Константин Леонтьев (Волкогонова) - страница 273

.

Под впечатлением встречи молодой человек написал про Константина Николаевича стихотворение с говорящим названием — «Чародей». Леонтьев, узнав про это, попросил дать ему это стихотворение прочитать. В архиве сохранилась леонтьевская правка восторженных виршей. В варианте, представленном Александровым на суд Константина Николаевича, были такие строки:

Вокруг него внимательной толпою
Стояли мы… Глагол его звучал,
Лился широкой, бурною рекою,
Небесным громом громыхал.
Громил он дух мельчающего века
И отживающей Европы торжество
И рабство русского пред нею человека,
Холопство давнее его.

Наверное, такое описание Леонтьеву понравилось — во всяком случае, эти строки сохранились неизмененными. Зато после просмотра Леонтьева Александров добавил к своей первоначальной версии еще одну строфу:

Поклонник красоты, всего другого прежде,
За прозу жалкую он с веком враждовал,
В истории, в характерах, в одежде, —
Во всем прекрасного искал [689].

Подсказал ли ему Леонтьев обратить внимание на свой эстетизм или автор сам заметил эту черту, — не знаю. Но позднее Александров вспоминал, что эстетизм Константина Николаевича заставлял его учить хорошим манерам не только своих домочадцев — Варю с Александром, но даже нищих, обращавшихся к нему за подаянием (и обыкновенно не встречавших отказа). Он хотел, чтобы и подаяние просили живописно — так велико было в нем отталкивание от всего уродливого и неизящного.
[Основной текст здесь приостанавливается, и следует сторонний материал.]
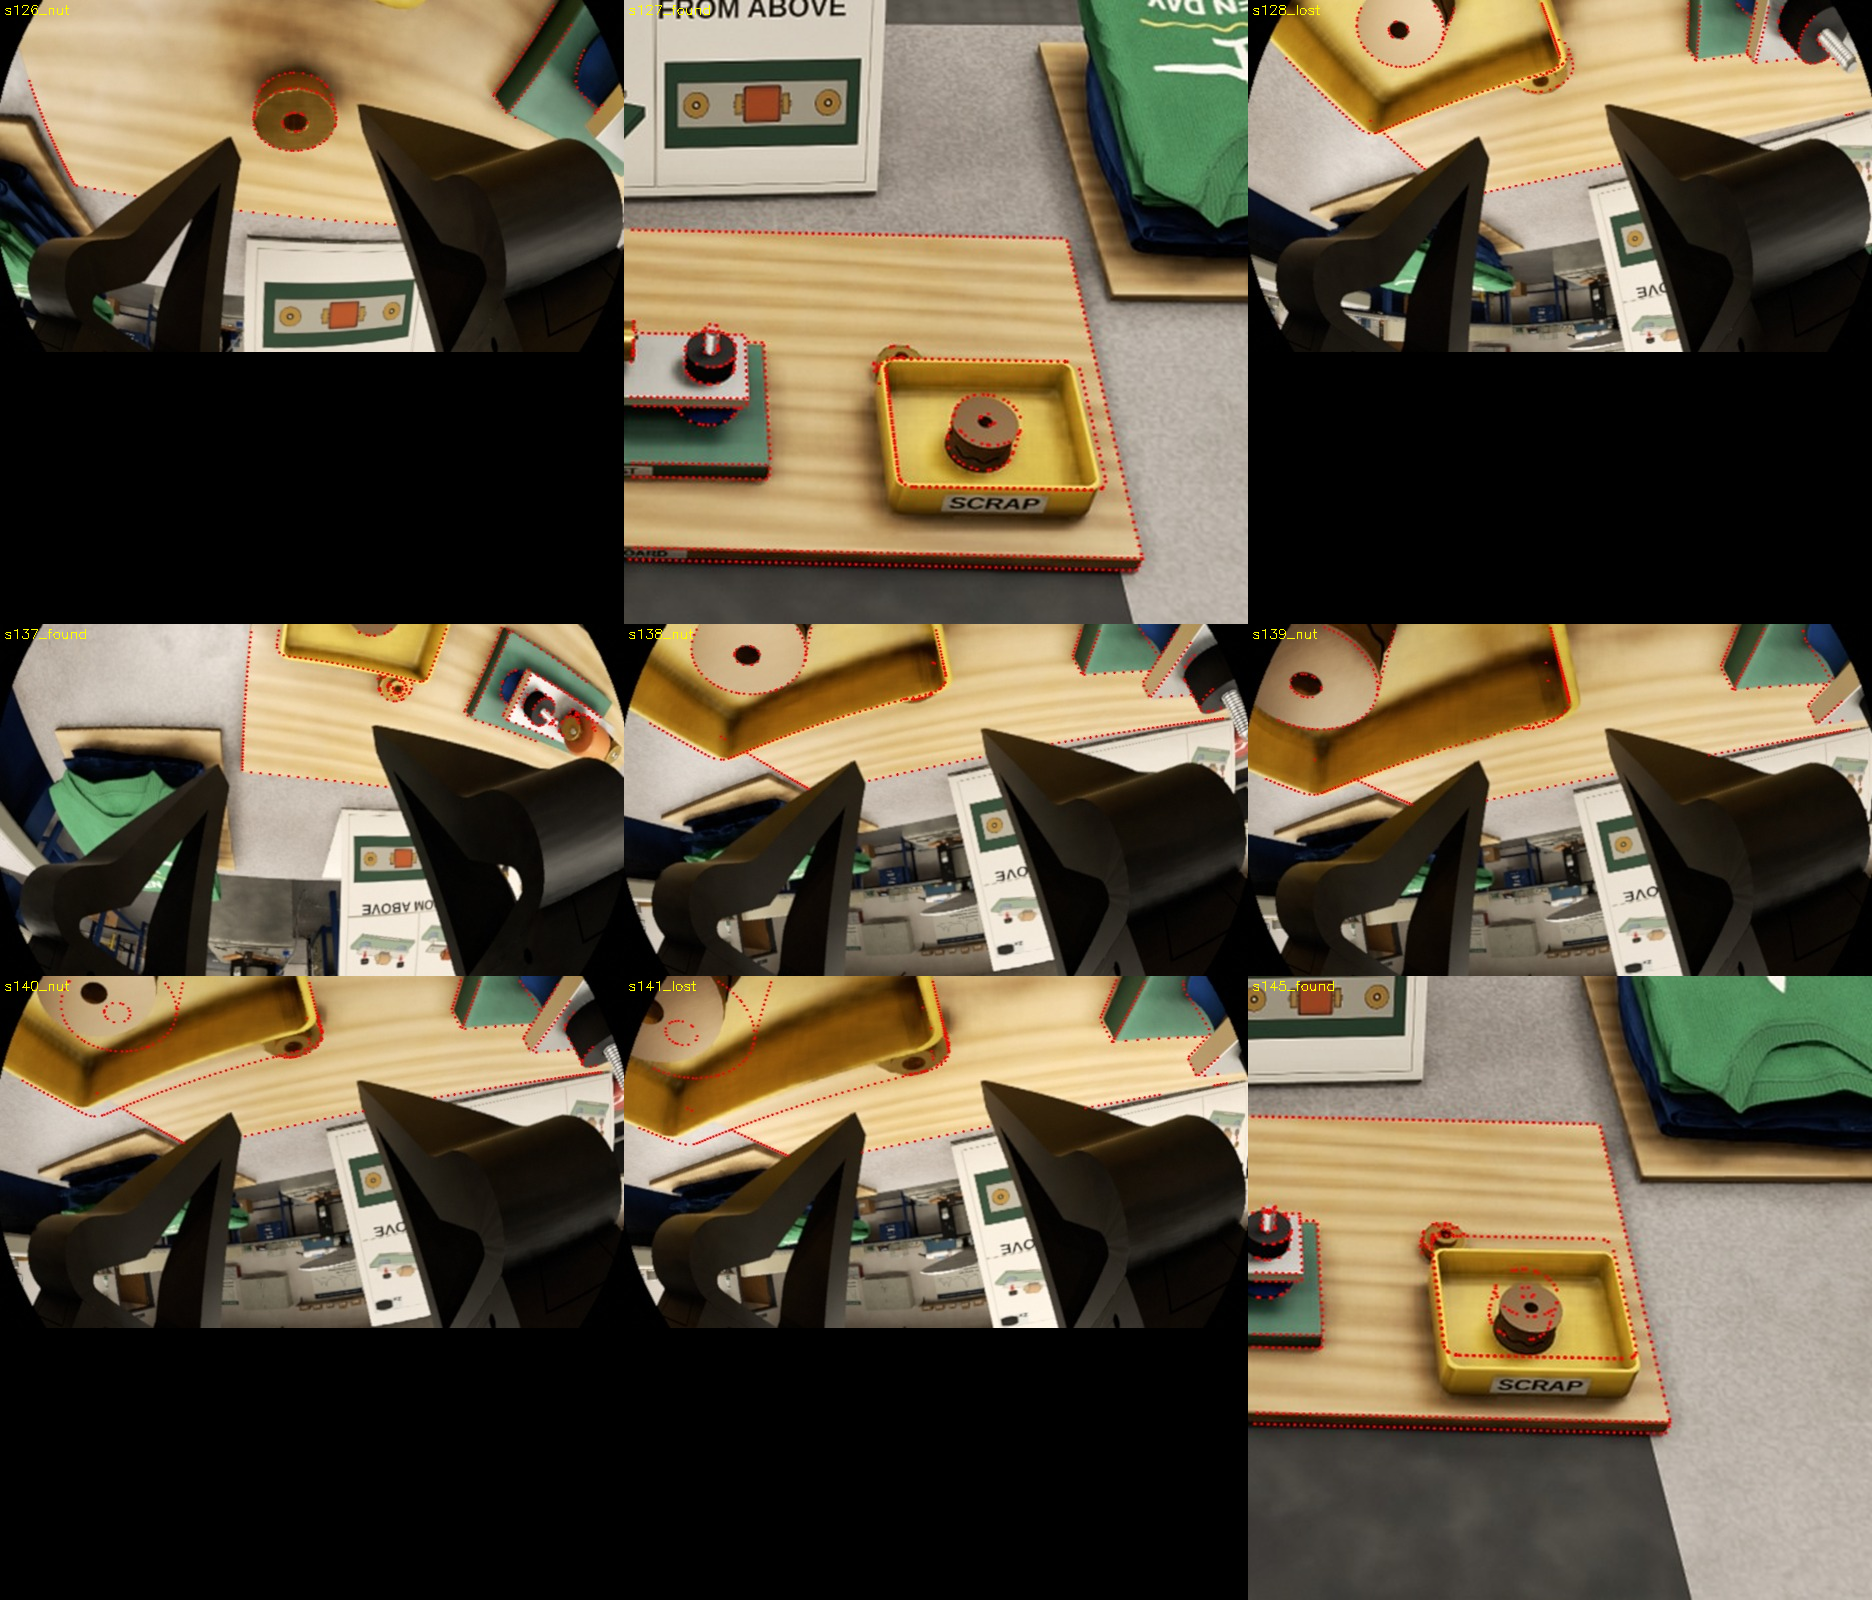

Другой молодой поклонник Леонтьева, Григорий Замараев, рассказывая о вечерах у Астафьева, тоже подметил некоторые присущие Леонтьеву особенности, вытекающие из его развитого эстетического чувства. Иногда на этих вечерах, после оживленных философских споров, пели. Но Константин Николаевич, слушая пение, «весьма редко глядел на поющего: для этого нужно было иметь певцу особенно счастливую, изящную наружность, которая не портила бы впечатления». Еще характернее другое наблюдение Замараева: Леонтьев не любил, чтобы ему подавали зажженную спичку, когда закуривал свои папироски, — «из опасения увидать не совсем чистые ногти он всегда спешил взять спичку в свои пальцы» [690].

На «пятницах» Леонтьев и Астафьев не раз горячо спорили — «пока наконец слабый здоровьем и очень нервный Константин Николаевич не заявлял, что больше спорить он с Петром Евгеньевичем не может, потому что и голосу для этого не хватает, и для здоровья вредно, и слух раздражается»[691]. В конце концов из-за этих споров произошел «маленький раскол» — Леонтьев перестал приходить на «пятницы». Некоторые молодые люди, продолжая посещать Астафьева, стали бывать и у Леонтьева. Так зимой 1883/84 года вокруг Константина Николаевича постепенно сложился небольшой кружок «избранных»; встречались в его квартире, похожей убранством и строгим порядком на монастырскую келью. Иногда у Леонтьева собирались 10–15 человек — кто-то больше не приходил, а кто-то, подпав под обаяние личности Леонтьева, становился его преданным учеником. Ближе всех, наверное, к Константину Николаевичу стал Иван Кристи, на которого он возлагал большие надежды.